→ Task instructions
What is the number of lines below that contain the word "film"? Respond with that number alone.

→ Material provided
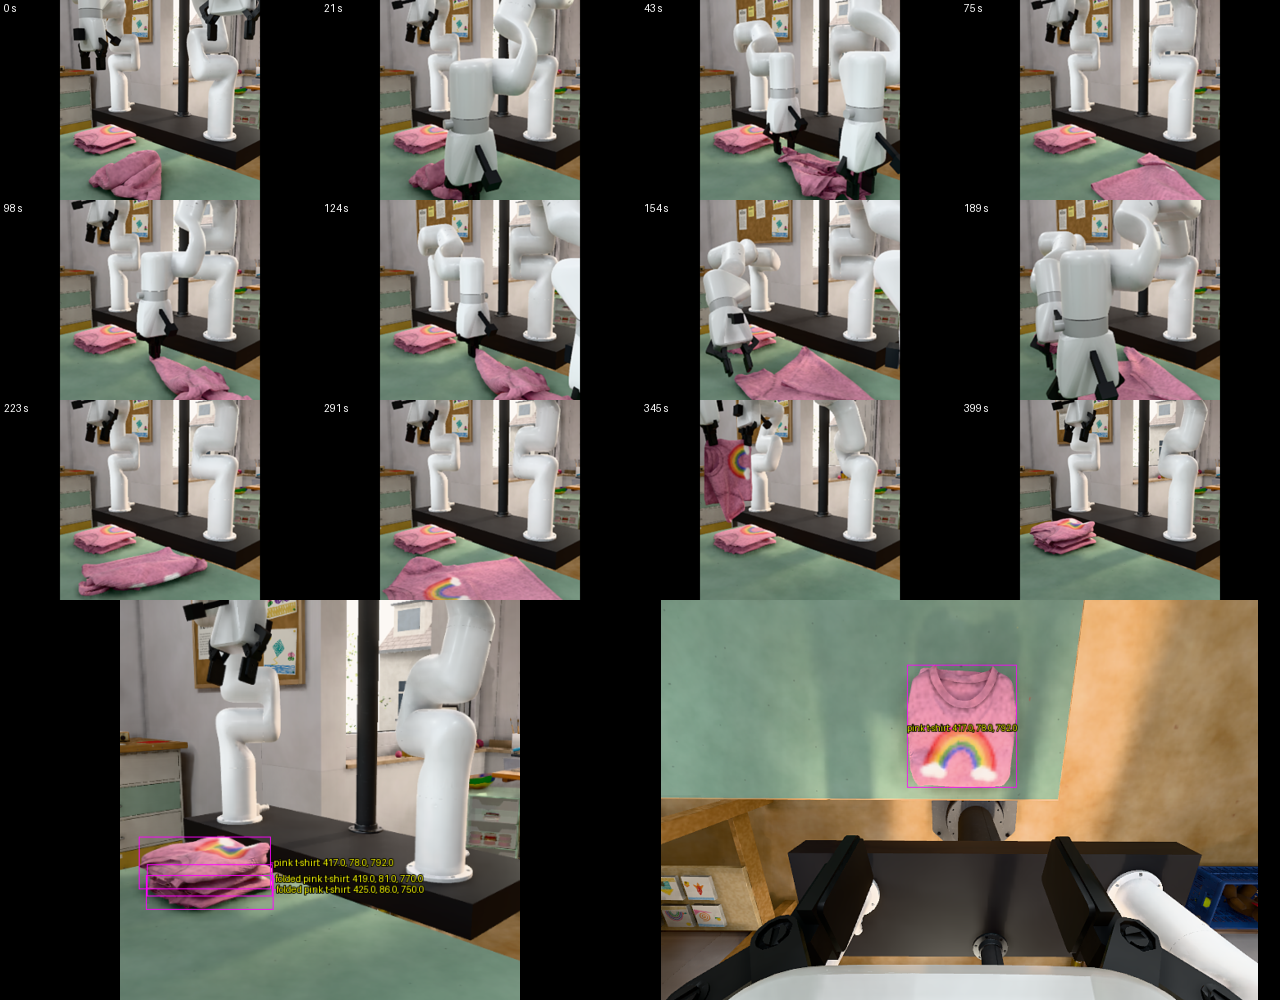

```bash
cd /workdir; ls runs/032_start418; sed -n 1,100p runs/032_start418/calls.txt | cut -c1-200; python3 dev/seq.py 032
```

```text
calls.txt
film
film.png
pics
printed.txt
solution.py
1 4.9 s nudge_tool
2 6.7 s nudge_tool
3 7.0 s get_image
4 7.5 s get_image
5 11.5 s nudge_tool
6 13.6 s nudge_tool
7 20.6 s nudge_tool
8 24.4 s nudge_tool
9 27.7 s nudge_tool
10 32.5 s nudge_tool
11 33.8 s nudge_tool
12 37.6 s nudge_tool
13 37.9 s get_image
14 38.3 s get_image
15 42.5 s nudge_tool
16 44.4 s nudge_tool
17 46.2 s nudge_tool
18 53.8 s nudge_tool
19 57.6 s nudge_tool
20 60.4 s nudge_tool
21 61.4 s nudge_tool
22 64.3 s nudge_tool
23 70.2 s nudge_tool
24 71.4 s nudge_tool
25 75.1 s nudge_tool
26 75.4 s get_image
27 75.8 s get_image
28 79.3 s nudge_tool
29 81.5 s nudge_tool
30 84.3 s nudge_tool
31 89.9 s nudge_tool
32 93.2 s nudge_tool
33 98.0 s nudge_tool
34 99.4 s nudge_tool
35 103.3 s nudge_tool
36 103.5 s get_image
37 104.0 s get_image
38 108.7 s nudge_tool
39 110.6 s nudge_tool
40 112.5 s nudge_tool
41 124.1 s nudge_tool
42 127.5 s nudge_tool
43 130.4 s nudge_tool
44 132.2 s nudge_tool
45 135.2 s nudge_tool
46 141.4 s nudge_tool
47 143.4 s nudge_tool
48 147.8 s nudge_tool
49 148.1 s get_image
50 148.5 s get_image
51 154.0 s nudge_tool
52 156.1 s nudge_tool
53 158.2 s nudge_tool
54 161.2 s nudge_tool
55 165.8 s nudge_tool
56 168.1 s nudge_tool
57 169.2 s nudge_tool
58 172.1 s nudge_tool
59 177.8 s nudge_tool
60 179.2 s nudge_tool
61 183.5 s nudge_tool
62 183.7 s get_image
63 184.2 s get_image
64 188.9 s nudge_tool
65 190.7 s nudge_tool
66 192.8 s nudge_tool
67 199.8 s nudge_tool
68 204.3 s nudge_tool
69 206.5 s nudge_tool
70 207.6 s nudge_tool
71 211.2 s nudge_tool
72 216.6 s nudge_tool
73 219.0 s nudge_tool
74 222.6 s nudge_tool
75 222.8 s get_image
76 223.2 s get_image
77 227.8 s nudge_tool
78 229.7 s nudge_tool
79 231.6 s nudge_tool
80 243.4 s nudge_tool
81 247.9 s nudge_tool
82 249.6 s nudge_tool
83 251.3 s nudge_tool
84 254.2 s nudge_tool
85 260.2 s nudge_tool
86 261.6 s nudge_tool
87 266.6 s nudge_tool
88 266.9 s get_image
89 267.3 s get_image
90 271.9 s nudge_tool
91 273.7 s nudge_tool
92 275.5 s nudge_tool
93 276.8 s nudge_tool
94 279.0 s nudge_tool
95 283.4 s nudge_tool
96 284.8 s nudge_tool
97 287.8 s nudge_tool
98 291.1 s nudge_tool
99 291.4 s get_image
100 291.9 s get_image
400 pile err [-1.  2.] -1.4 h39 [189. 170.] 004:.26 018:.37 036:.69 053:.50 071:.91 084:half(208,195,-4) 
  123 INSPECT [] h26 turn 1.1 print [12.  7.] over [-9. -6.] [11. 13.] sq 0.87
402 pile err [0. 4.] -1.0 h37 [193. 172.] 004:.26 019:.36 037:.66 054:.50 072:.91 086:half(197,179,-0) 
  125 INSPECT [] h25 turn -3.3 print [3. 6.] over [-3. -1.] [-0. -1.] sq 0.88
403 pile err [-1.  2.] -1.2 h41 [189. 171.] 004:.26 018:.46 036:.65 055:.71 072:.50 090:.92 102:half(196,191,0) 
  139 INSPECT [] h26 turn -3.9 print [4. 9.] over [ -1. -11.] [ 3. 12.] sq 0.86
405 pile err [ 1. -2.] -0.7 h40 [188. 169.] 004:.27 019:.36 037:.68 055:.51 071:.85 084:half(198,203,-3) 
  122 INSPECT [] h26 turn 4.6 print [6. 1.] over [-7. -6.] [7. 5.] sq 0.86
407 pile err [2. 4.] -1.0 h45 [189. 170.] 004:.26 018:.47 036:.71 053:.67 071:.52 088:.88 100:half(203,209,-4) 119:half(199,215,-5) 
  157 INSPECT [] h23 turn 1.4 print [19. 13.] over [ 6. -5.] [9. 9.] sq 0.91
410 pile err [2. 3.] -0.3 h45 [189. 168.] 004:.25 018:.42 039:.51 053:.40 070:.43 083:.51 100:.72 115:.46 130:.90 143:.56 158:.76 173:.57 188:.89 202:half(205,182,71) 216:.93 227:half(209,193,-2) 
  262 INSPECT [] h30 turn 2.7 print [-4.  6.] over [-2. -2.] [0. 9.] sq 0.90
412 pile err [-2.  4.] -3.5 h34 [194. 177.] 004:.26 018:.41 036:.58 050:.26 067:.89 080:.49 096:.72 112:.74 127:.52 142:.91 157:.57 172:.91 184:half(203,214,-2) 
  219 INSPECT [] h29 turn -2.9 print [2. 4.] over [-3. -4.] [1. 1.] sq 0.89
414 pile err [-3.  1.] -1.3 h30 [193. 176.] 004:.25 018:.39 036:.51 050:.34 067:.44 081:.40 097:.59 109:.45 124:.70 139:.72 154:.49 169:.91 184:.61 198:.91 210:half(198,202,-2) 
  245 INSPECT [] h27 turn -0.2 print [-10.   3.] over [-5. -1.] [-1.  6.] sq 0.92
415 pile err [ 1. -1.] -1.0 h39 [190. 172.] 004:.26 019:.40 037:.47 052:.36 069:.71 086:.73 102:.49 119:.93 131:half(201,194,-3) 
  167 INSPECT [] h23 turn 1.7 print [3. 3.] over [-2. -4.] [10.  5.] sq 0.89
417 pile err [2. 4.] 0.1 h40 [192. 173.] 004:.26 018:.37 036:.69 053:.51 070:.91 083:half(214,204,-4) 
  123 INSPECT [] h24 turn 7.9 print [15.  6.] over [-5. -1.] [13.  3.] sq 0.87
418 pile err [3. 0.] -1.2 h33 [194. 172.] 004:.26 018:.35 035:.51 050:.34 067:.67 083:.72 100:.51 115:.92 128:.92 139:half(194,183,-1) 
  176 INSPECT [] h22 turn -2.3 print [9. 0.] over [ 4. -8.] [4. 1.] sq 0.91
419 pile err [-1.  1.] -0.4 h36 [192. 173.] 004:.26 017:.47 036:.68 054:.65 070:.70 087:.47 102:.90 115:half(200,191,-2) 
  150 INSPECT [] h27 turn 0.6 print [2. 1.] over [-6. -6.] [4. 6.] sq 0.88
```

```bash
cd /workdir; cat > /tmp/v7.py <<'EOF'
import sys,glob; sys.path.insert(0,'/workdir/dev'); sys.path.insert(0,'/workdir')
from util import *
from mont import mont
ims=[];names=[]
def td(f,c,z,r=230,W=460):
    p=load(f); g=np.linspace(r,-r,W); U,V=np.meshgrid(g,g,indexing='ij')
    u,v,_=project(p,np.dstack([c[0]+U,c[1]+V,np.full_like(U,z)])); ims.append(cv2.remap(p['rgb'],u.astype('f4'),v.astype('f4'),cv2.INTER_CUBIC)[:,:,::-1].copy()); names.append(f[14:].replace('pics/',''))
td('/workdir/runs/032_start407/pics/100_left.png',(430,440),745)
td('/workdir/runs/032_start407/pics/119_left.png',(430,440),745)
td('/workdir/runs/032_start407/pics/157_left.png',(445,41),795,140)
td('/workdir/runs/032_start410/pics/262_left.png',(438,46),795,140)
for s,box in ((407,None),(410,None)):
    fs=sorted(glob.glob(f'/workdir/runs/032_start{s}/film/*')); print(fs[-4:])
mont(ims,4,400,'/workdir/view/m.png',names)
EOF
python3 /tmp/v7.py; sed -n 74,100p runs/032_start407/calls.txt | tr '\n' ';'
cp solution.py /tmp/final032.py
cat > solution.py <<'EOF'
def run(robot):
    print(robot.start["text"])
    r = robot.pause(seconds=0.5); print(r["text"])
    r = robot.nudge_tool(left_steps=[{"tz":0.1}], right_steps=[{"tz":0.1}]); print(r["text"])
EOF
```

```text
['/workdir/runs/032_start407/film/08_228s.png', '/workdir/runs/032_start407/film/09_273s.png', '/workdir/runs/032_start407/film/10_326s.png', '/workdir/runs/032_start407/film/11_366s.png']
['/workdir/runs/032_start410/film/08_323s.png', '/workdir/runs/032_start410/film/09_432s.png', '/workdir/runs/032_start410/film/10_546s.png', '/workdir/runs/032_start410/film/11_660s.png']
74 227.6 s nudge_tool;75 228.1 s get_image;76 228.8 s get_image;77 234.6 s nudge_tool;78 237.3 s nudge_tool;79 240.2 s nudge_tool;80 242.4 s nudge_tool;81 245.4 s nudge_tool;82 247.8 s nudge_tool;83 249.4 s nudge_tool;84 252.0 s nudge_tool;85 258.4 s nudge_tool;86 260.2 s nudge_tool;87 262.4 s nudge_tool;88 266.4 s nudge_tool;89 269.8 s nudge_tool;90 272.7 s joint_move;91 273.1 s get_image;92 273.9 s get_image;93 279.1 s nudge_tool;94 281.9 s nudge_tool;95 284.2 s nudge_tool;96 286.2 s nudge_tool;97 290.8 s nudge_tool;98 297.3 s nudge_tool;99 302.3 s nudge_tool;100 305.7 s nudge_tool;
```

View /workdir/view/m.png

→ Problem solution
5